MINISTÉRIO: Poderia dizer o momento e em que circunstâncias se sentiu chamado para o trabalho pastoral?

PASTOR SESÓSTRIS: Bem, isso foi resultado de uma série de fatores con­jugados. Logo após minha conversão, eu me senti bastante inspirado a dedicar-me à Causa de Deus. Fui colportar em Belém e, no final de um período de trabalho, o tesoureiro do Campo, Pastor Jorge Lobo, incentivou-me bastante a ir para o colégio adventista. Também contribuiu, e muito, o Pastor Moysés Nigri, quando era um jovem estudante. Eu estava entrando na Igreja Central do Rio de Janeiro, quando vi aquele jovem casal, ele e sua irmã. Perguntei quem eram e me disseram que eram estudantes do colégio. Fiquei impressiona­ do pela vida deles, a atividade na igreja, e isso me despertou a idéia de também estu­dar no colégio.

MINISTÉRIO: De todas as funções que ocupou na Obra adventista, qual a que lhe deu mais satisfação?

PASTOR SESÓSTRIS: Na realidade, não é muito fácil definir. Acima de tudo eu sou um pastor. Atuei como departamental, distrital e professor. Mas a satisfação sentida no ministério pastoral e no magistério foi imensa.

MINISTÉRIO: O senhor iniciou seu trabalho durante a Segunda Guerra Mundial. Como foi a experiência de trabalhar em tempo de guerra?

PASTOR SESÓSTRIS: Realmente foi um fato marcante. Mas era muito difícil. Eu estava no Amazonas e era uma época em que não havia nada, não tinha comida a não ser produtos da própria região. Muitas vezes os navios e aviões não conseguiam chegar até lá porque eram torpedeados. Aquele tempo de guerra era muito difícil. Tínhamos que viajar de navio à noite, com as luzes apagadas, com medo de torpedos. Esse foi um tempo de impacto para mim.

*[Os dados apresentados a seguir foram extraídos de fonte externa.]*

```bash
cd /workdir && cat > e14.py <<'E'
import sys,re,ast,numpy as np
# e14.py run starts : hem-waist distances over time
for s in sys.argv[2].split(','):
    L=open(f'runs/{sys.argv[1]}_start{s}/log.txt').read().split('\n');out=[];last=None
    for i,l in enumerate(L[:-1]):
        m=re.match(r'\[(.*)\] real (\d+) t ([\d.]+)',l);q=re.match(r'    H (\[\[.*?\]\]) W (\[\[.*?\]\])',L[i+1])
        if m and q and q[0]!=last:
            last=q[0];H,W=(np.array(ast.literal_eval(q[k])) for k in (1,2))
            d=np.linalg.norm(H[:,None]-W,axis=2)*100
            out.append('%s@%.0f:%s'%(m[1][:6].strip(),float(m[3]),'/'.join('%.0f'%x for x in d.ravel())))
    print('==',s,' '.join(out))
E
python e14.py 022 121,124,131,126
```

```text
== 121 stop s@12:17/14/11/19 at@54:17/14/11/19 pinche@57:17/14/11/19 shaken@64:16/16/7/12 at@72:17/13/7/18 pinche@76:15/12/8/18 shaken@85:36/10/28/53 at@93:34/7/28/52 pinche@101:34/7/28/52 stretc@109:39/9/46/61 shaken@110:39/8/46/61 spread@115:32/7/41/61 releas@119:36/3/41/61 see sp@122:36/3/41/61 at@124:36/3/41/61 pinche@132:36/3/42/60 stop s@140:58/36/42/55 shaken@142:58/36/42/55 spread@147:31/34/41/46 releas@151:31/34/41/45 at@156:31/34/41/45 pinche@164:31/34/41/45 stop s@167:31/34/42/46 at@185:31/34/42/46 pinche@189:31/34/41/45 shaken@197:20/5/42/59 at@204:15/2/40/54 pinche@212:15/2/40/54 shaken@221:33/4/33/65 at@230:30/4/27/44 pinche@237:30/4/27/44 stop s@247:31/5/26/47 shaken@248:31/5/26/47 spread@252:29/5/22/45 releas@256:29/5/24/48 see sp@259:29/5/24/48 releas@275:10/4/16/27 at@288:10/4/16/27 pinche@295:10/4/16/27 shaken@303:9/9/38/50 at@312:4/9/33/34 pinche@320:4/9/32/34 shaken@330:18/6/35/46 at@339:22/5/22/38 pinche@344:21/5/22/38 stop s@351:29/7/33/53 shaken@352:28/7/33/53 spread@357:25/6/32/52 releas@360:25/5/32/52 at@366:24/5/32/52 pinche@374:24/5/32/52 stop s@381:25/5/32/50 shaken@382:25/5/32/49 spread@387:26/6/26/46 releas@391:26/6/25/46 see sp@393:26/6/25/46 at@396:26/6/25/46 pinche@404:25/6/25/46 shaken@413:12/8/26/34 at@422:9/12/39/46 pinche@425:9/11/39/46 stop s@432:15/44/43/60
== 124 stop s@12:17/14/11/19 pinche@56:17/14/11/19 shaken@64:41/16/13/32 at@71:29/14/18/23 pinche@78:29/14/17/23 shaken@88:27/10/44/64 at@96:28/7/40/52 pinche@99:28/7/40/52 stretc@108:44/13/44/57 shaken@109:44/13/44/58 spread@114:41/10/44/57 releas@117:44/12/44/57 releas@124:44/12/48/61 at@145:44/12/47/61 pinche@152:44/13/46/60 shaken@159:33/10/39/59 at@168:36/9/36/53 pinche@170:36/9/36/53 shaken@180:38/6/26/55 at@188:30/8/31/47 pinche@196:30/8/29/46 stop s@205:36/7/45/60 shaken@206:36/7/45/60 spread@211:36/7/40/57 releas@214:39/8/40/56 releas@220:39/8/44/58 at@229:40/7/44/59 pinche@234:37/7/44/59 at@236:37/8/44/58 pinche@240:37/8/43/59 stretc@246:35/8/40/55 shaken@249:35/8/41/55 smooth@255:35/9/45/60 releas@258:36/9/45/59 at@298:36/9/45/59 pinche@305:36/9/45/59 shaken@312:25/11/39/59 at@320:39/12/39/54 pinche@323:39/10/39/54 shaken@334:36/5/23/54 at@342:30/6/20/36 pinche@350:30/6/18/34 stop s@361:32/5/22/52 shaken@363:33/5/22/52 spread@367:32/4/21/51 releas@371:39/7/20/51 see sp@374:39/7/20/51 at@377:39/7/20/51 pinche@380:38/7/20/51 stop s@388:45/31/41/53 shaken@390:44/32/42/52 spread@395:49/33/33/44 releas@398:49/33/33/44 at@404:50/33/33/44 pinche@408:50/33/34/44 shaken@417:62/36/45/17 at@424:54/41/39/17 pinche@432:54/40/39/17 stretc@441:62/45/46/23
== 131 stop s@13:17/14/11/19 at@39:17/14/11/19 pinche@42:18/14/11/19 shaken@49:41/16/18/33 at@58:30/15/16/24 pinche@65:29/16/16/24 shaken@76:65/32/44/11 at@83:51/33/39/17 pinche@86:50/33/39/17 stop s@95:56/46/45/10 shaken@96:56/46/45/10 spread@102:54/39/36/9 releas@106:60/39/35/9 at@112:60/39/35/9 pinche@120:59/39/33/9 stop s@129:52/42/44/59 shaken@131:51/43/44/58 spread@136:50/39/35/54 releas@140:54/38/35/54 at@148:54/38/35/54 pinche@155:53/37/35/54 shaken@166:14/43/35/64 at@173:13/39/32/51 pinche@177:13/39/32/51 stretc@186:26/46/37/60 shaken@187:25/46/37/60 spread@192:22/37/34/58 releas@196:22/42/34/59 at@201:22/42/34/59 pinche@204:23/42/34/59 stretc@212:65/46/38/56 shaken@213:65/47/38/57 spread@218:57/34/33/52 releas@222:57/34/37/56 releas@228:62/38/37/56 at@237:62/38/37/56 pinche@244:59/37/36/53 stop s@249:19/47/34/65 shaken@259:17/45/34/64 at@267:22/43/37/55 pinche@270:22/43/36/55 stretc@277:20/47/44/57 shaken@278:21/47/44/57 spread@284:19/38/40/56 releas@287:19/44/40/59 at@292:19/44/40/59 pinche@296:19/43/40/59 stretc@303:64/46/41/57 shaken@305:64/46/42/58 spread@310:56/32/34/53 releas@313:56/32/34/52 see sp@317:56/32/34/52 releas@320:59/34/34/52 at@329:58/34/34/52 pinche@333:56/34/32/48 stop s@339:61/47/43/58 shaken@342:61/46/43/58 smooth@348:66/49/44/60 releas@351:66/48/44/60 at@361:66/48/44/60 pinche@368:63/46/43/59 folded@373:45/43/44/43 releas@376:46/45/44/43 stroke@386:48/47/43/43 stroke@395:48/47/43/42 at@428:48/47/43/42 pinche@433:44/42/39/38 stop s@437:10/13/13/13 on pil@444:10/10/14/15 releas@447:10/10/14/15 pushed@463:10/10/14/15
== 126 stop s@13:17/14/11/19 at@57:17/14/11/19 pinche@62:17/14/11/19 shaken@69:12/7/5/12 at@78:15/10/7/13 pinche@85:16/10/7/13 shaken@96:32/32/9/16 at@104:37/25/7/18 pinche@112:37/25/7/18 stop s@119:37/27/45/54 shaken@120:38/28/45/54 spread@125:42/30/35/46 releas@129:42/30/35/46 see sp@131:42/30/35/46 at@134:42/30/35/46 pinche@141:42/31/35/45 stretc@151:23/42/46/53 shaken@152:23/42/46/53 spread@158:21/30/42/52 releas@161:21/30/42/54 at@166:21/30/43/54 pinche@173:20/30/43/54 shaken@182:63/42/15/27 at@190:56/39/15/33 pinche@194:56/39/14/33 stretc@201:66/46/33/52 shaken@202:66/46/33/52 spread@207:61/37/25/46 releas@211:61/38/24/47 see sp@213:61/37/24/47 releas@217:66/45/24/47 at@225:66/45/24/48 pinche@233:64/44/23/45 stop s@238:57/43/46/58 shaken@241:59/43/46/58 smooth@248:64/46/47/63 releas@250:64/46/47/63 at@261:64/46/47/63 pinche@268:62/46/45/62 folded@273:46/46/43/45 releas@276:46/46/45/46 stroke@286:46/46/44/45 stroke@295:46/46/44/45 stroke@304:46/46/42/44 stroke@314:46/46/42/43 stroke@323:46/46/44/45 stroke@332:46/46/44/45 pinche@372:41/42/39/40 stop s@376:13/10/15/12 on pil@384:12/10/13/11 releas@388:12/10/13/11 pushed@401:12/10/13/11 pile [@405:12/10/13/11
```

MINISTÉRIO: Segundo o seu modo dever, o que é um pastor de sucesso?


PASTOR SESÓSTRIS:
Somente a eter­nidade pode avaliar o verdadeiro êxito pas­toral. Nossos critérios humanos são limita­ dos. O Senhor é quem vê os verdadeiros motivos. Há, inclusive, resultados que só serão revelados no Céu. Mas, diante daquilo que é possível ver, se um pastor trabalha em comunhão com Cristo, conscientemente, ga­nhando almas e conservando-as na igreja, através de um trabalho de visitação e nutri­ção espiritual, esse é um pastor de sucesso. O resultado de sua dedicação será visto no envolvimento missionário da irmandade, no aumento de dízimos, freqüência aos cultos, expansão evangelística, etc. Galgar posições não é sinônimo de sucesso pastoral. Em algumas delas, o obreiro até encontra sua se­pultura intelectual.

MINISTÉRIO: O senhor aceitou todos os chamados que lhe foram feitos?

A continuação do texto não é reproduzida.